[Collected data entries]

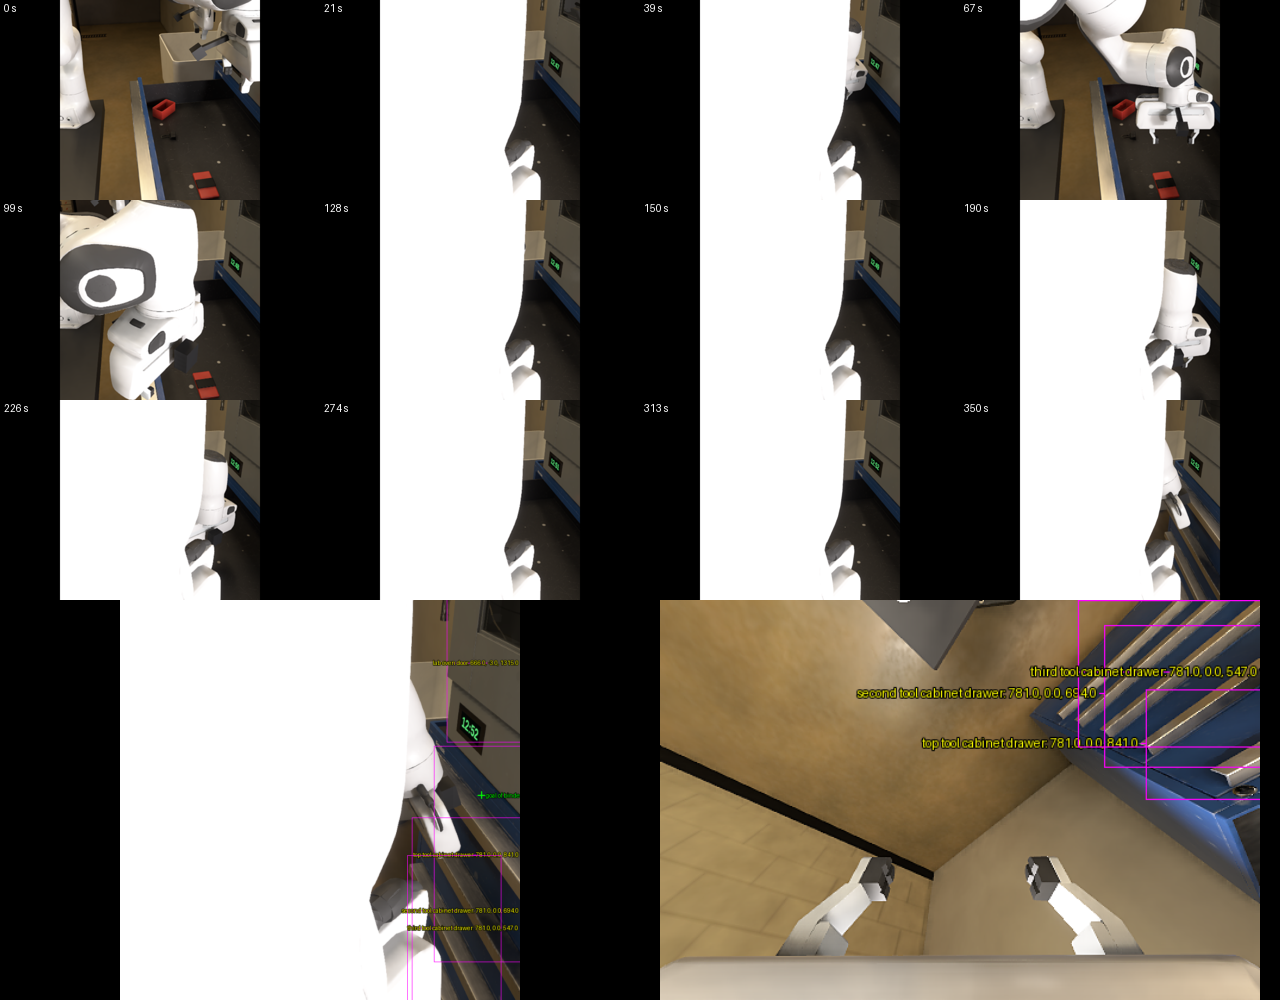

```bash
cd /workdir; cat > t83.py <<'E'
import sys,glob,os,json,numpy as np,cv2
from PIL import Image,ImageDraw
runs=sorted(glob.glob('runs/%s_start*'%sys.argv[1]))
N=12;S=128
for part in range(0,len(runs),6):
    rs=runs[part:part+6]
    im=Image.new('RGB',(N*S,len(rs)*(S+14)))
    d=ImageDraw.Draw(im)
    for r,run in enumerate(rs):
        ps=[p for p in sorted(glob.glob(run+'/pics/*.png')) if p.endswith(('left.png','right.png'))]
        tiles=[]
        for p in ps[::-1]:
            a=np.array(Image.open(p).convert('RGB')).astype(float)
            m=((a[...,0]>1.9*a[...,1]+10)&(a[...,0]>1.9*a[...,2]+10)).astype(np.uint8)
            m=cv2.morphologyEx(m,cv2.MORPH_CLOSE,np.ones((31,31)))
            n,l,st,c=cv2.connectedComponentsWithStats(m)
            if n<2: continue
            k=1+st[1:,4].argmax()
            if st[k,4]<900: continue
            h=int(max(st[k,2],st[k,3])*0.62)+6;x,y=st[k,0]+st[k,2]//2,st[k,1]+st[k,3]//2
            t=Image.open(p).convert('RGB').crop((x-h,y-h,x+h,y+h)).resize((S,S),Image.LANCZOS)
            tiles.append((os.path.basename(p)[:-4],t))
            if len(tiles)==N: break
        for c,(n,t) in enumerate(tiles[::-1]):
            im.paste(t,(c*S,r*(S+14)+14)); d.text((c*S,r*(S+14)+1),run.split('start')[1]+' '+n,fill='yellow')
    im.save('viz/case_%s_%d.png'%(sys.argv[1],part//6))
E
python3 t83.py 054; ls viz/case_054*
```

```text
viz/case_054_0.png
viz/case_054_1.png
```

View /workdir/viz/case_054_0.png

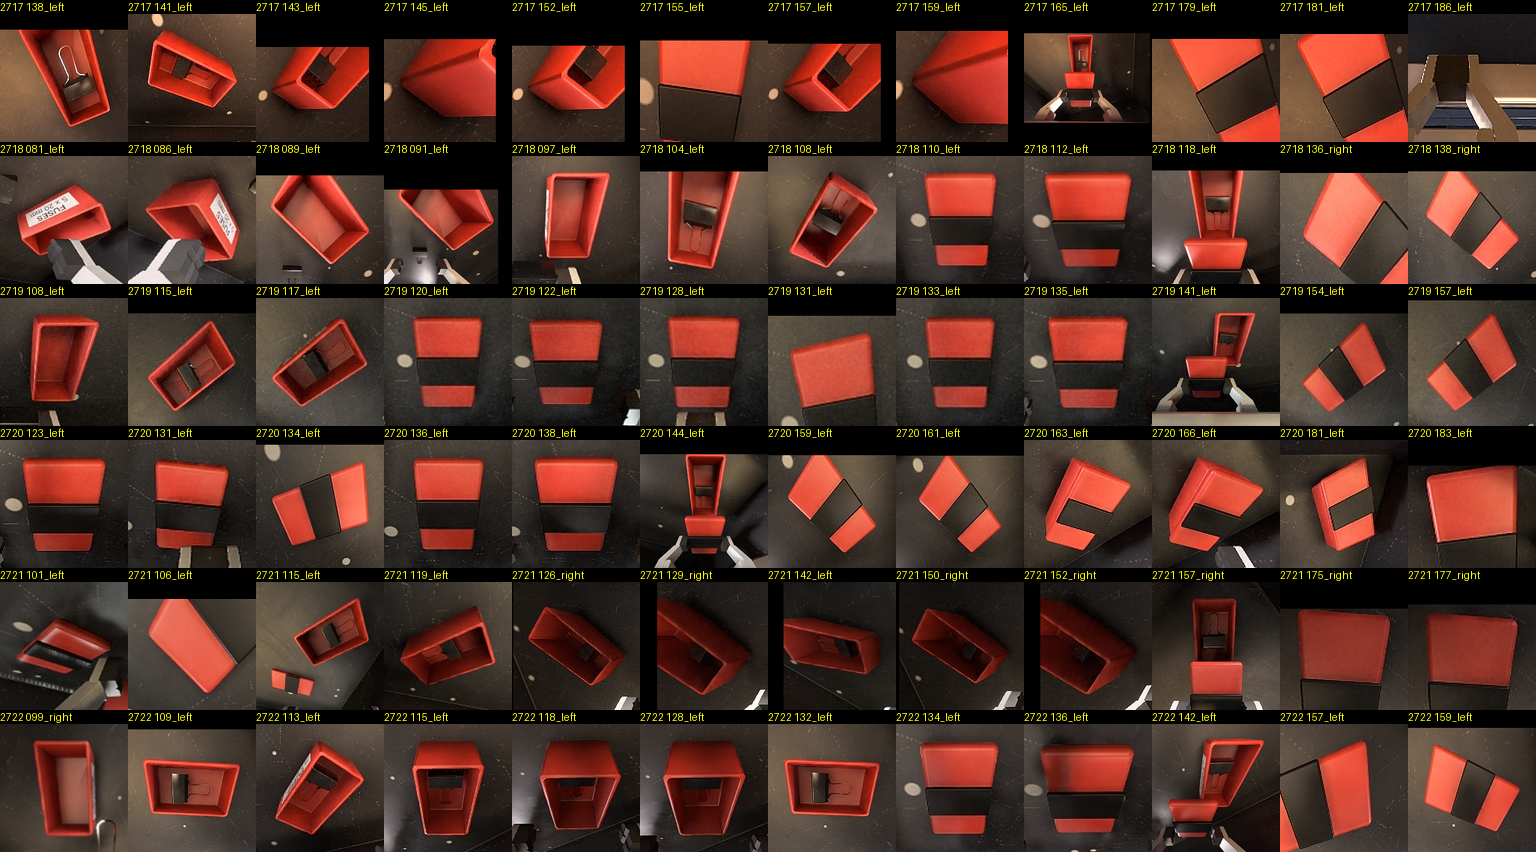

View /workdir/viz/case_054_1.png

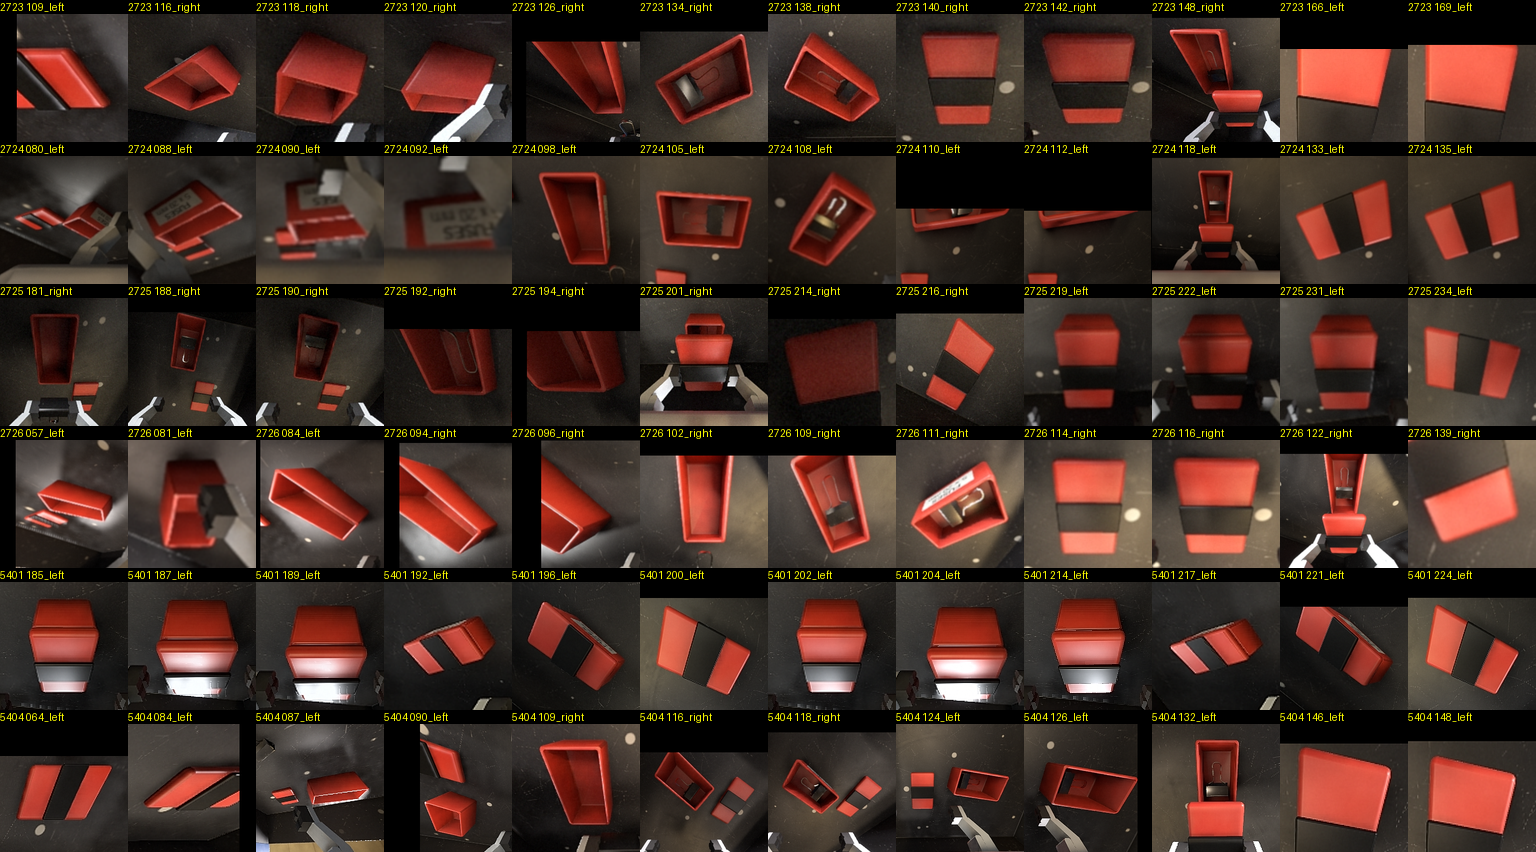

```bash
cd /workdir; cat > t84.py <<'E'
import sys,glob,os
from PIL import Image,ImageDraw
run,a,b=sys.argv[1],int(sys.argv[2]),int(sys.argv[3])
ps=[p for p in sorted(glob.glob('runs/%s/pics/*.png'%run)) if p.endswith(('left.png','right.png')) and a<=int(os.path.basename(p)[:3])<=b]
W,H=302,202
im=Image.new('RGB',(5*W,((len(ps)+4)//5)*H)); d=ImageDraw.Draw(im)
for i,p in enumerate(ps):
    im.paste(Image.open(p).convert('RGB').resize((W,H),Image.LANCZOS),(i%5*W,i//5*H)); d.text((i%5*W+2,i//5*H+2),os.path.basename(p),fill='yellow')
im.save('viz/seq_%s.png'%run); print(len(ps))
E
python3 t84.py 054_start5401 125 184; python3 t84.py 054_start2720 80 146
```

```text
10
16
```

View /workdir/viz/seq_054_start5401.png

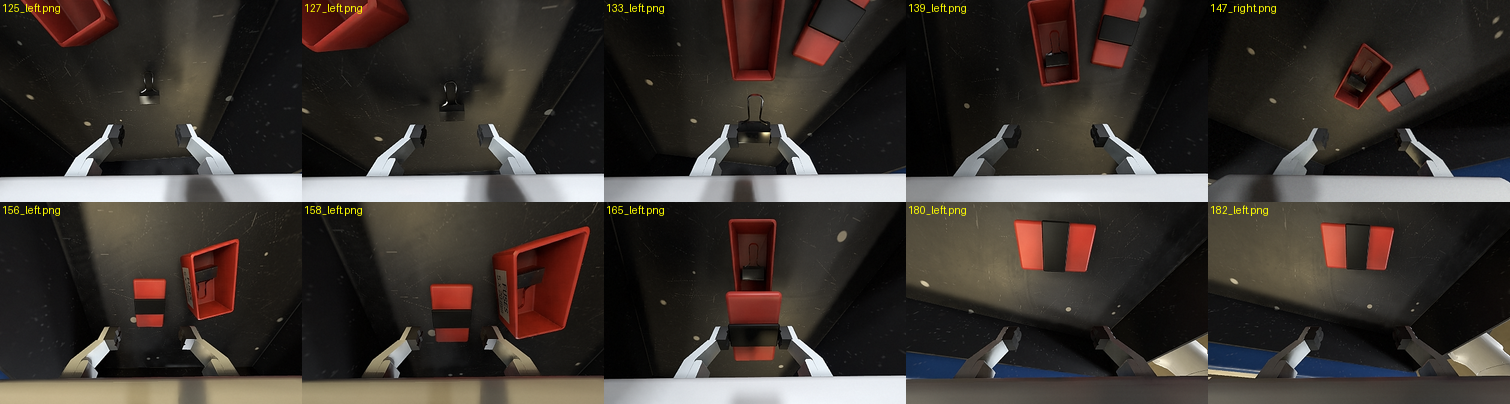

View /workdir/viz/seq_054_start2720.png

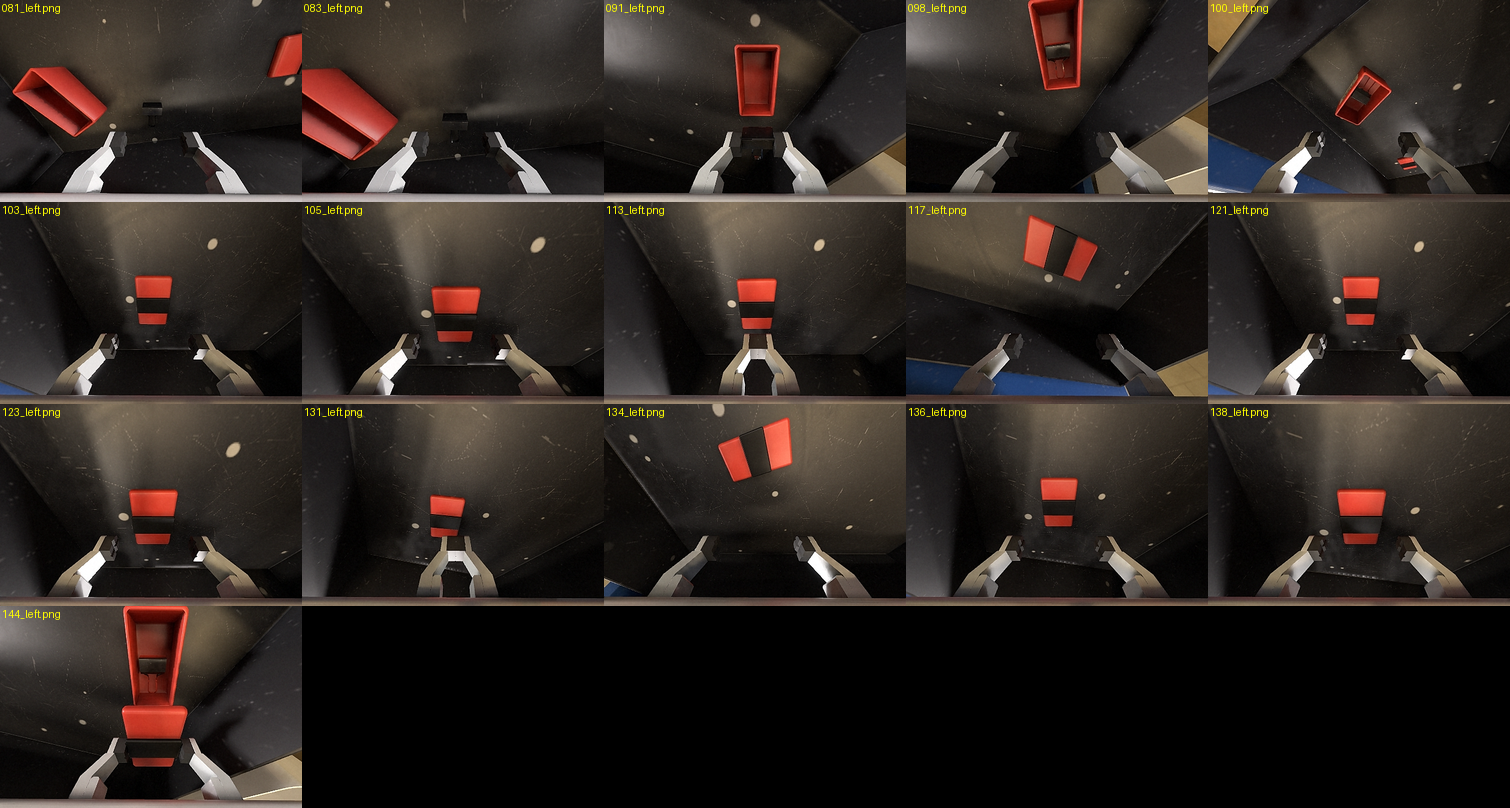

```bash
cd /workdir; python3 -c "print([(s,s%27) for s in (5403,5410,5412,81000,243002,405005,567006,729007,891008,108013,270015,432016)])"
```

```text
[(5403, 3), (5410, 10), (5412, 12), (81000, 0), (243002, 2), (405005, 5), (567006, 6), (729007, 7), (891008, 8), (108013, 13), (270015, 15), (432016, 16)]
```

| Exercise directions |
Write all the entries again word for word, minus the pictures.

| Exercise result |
```bash
cd /workdir; cat > t83.py <<'E'
import sys,glob,os,json,numpy as np,cv2
from PIL import Image,ImageDraw
runs=sorted(glob.glob('runs/%s_start*'%sys.argv[1]))
N=12;S=128
for part in range(0,len(runs),6):
    rs=runs[part:part+6]
    im=Image.new('RGB',(N*S,len(rs)*(S+14)))
    d=ImageDraw.Draw(im)
    for r,run in enumerate(rs):
        ps=[p for p in sorted(glob.glob(run+'/pics/*.png')) if p.endswith(('left.png','right.png'))]
        tiles=[]
        for p in ps[::-1]:
            a=np.array(Image.open(p).convert('RGB')).astype(float)
            m=((a[...,0]>1.9*a[...,1]+10)&(a[...,0]>1.9*a[...,2]+10)).astype(np.uint8)
            m=cv2.morphologyEx(m,cv2.MORPH_CLOSE,np.ones((31,31)))
            n,l,st,c=cv2.connectedComponentsWithStats(m)
            if n<2: continue
            k=1+st[1:,4].argmax()
            if st[k,4]<900: continue
            h=int(max(st[k,2],st[k,3])*0.62)+6;x,y=st[k,0]+st[k,2]//2,st[k,1]+st[k,3]//2
            t=Image.open(p).convert('RGB').crop((x-h,y-h,x+h,y+h)).resize((S,S),Image.LANCZOS)
            tiles.append((os.path.basename(p)[:-4],t))
            if len(tiles)==N: break
        for c,(n,t) in enumerate(tiles[::-1]):
            im.paste(t,(c*S,r*(S+14)+14)); d.text((c*S,r*(S+14)+1),run.split('start')[1]+' '+n,fill='yellow')
    im.save('viz/case_%s_%d.png'%(sys.argv[1],part//6))
E
python3 t83.py 054; ls viz/case_054*
```

```text
viz/case_054_0.png
viz/case_054_1.png
```

View /workdir/viz/case_054_0.png


View /workdir/viz/case_054_1.png


```bash
cd /workdir; cat > t84.py <<'E'
import sys,glob,os
from PIL import Image,ImageDraw
run,a,b=sys.argv[1],int(sys.argv[2]),int(sys.argv[3])
ps=[p for p in sorted(glob.glob('runs/%s/pics/*.png'%run)) if p.endswith(('left.png','right.png')) and a<=int(os.path.basename(p)[:3])<=b]
W,H=302,202
im=Image.new('RGB',(5*W,((len(ps)+4)//5)*H)); d=ImageDraw.Draw(im)
for i,p in enumerate(ps):
    im.paste(Image.open(p).convert('RGB').resize((W,H),Image.LANCZOS),(i%5*W,i//5*H)); d.text((i%5*W+2,i//5*H+2),os.path.basename(p),fill='yellow')
im.save('viz/seq_%s.png'%run); print(len(ps))
E
python3 t84.py 054_start5401 125 184; python3 t84.py 054_start2720 80 146
```

```text
10
16
```

View /workdir/viz/seq_054_start5401.png


View /workdir/viz/seq_054_start2720.png


```bash
cd /workdir; python3 -c "print([(s,s%27) for s in (5403,5410,5412,81000,243002,405005,567006,729007,891008,108013,270015,432016)])"
```

```text
[(5403, 3), (5410, 10), (5412, 12), (81000, 0), (243002, 2), (405005, 5), (567006, 6), (729007, 7), (891008, 8), (108013, 13), (270015, 15), (432016, 16)]
```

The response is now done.